Coronavirus will deepen EU’s economic divisions
German foreign policy experts, economists, and even an EU Commissioner are all warning that Brussels’ inadequate Coronavirus relief measures could widen the EU’s the north-south economic divide still further, threatening the EU’s political project.
The Coronavirus crisis is reinforcing pre-existing social and economic inequality in several ways. Studies have shown that lower paid workers are at a higher risk of becoming infected: they are disproportionately working in ‘system relevant’ jobs, such as in hospitals and supermarkets, that continue to function throughout the lockdown. Well-paid jobs can often be continued while working from home, whereas millions of low-wage workers often engaged in manual labour only receive payment for short-time work or unemployment compensation, suffering severe losses. This widens and aggravates socioeconomic divides.
The crisis is also fostering an unequal development within the EU. This is demonstrated by a comparison of Germany and France. Already in the first quarter of 2020, French GDP sank by 5.8 percent – significantly more than Germany, where the slump was calculated at between 2 and 3 percent. France’s lockdown is more stringent than Germany’s, and is scheduled to last for longer. Economists are therefore expecting an even more serious economic slump in France for the second quarter – possibly up to 25 percent. Italy will probably also fall still further behind.
The eurozone’s growing economic gap will likely be widened still further by the specific nature of the EU’s Coronavirus relief measures. Academic economists have pointed out that recapitalisation with government funding will be substantial in fiscally strong European countries, especially in Germany, while governments in fiscally stressed countries like Italy will not be in the same position to do so.
Post-crisis, the analysis continues, companies from countries such as Italy will face competition from stronger foreign rivals, strengthened by massive state aid. This will increase the imbalance within the EU. Thanks to state support, companies could emerge (relatively) stronger from the crisis, and be in a position to take over weaker European competitors, the authors conclude. They speak of ‘the end of the European dream.’
Such forecasts are also being made by German think tanks. Shahin Vallée of the Alfred von Oppenheim Center for European Policy Studies at the German Council on Foreign Relations (DGAP) points out that the crisis-induced lifting of EU restrictions on state aid will primarily benefit companies in those countries with the strongest balance sheets. This is planting the seed of profound divergence between member states, warns Vallée.
Moreover, the ability to support households or the unemployed will be potentially much higher in Germany than, for example, in Italy or Spain. The fact that Berlin has only been prepared to agree to EU relief for member states under the condition of the recipient submitting to strict political control threatens to ‘put Europe through a socially and politically destructive restructuring’ process, warns Vallée. ‘It plants the seeds of economic enfeeblement and political bitterness.’ If Berlin and Brussels should refuse a change of course, the ‘political project’ of the EU will have ‘lost its soul.’
Even the EU’s Foreign Policy Commissioner Josep Borrell has publicly added his voice to the warnings. ‘We also need to ensure that national recovery plans do not undermine the single market,’ Borrell told the European Council on Foreign Relations (ECFR).
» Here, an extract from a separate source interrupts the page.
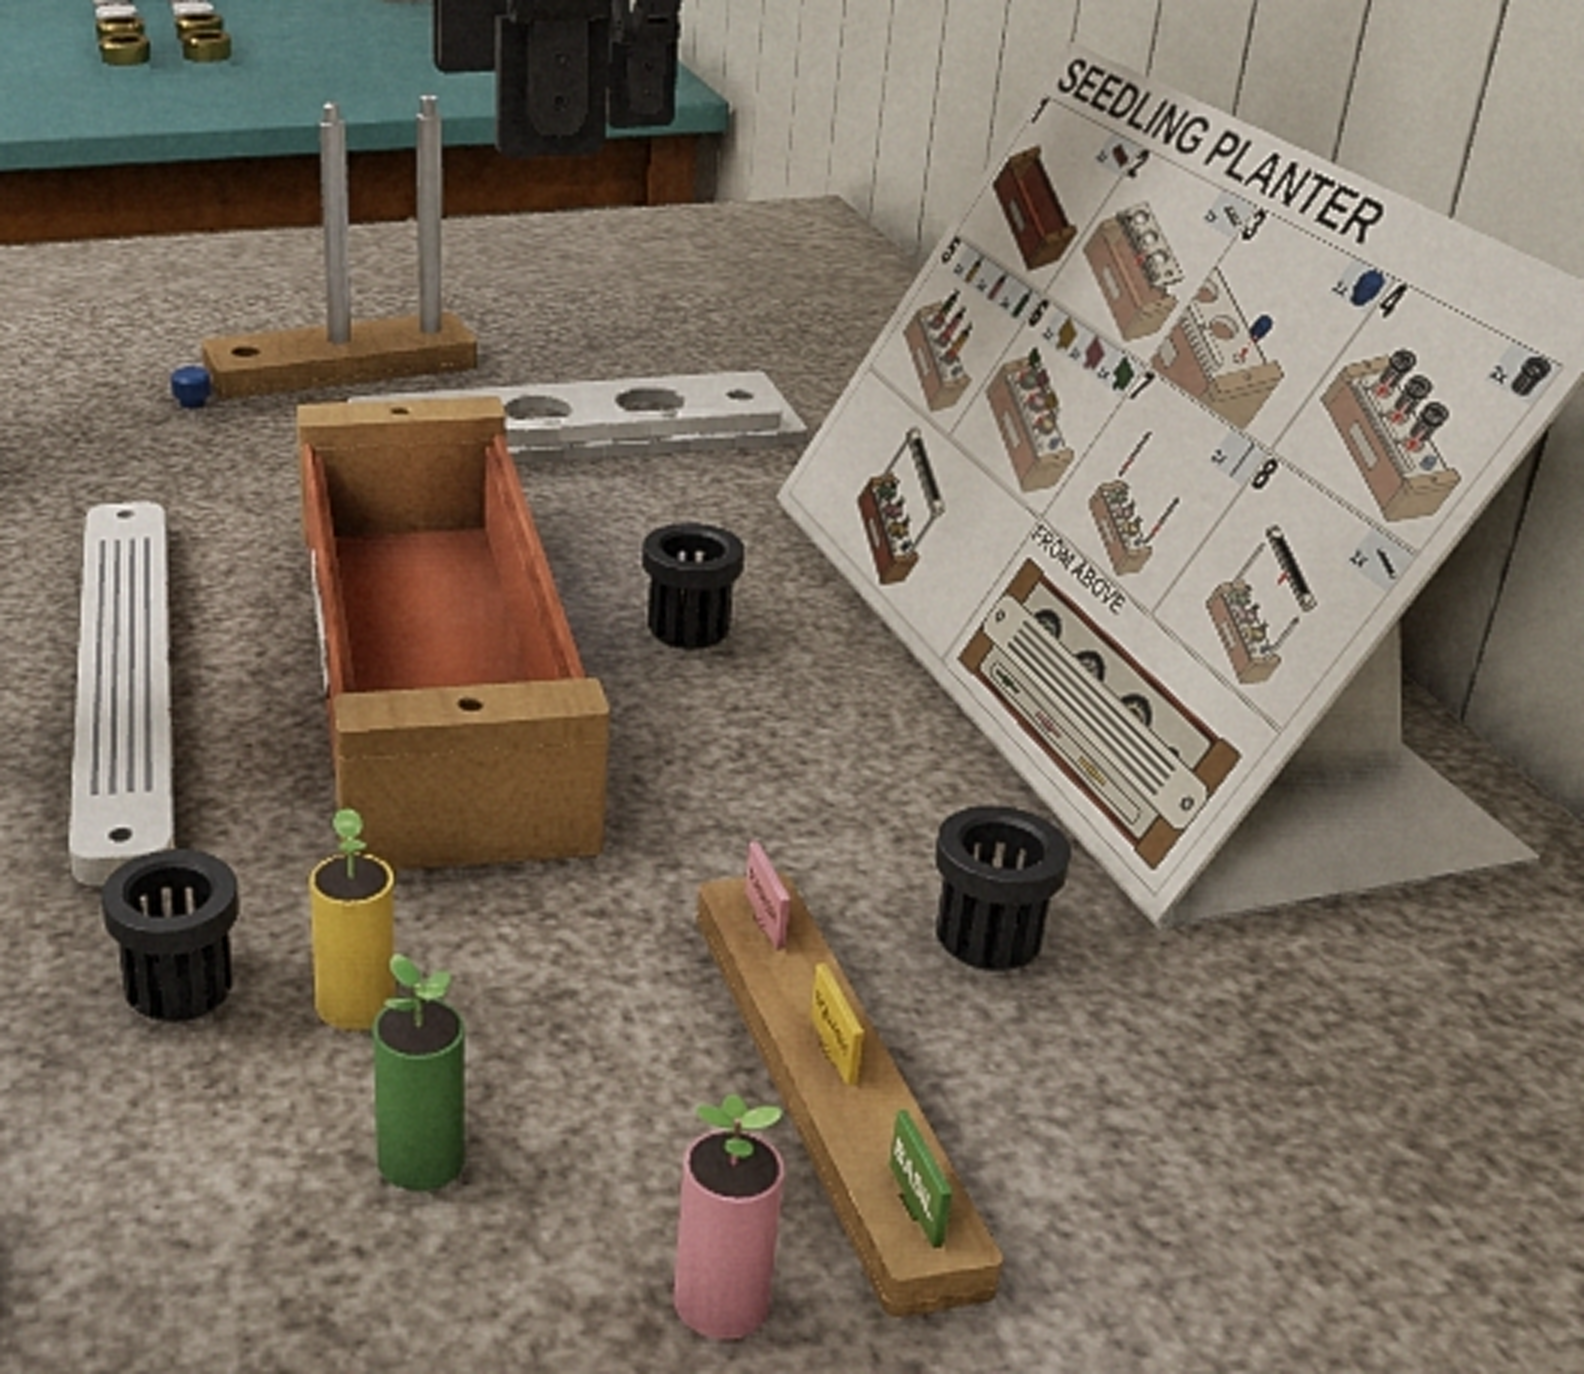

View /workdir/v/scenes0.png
Businesses in economically stronger countries, benefiting from ‘more robust’ aid programs than their competitors in economically weaker countries, ‘might gain a decisive advantage’ once the crisis is over – and this could increase economic imbalances in the single market. ‘The north-south divide that was already in place before the crisis could become even more pronounced afterwards,’ warns Borrell, who explicitly makes reference to the fact that the German Corona relief programs are much more comprehensive than in Italy or Spain.
Although the pandemic’s origins make it a symmetrical crisis, its consequences are highly asymmetrical, notes the EU Foreign Policy Commissioner – in social and geographical terms, its huge costs will not be shared out equally. Borrell concludes, ‘and this would inevitably affect people’s support for the European project.’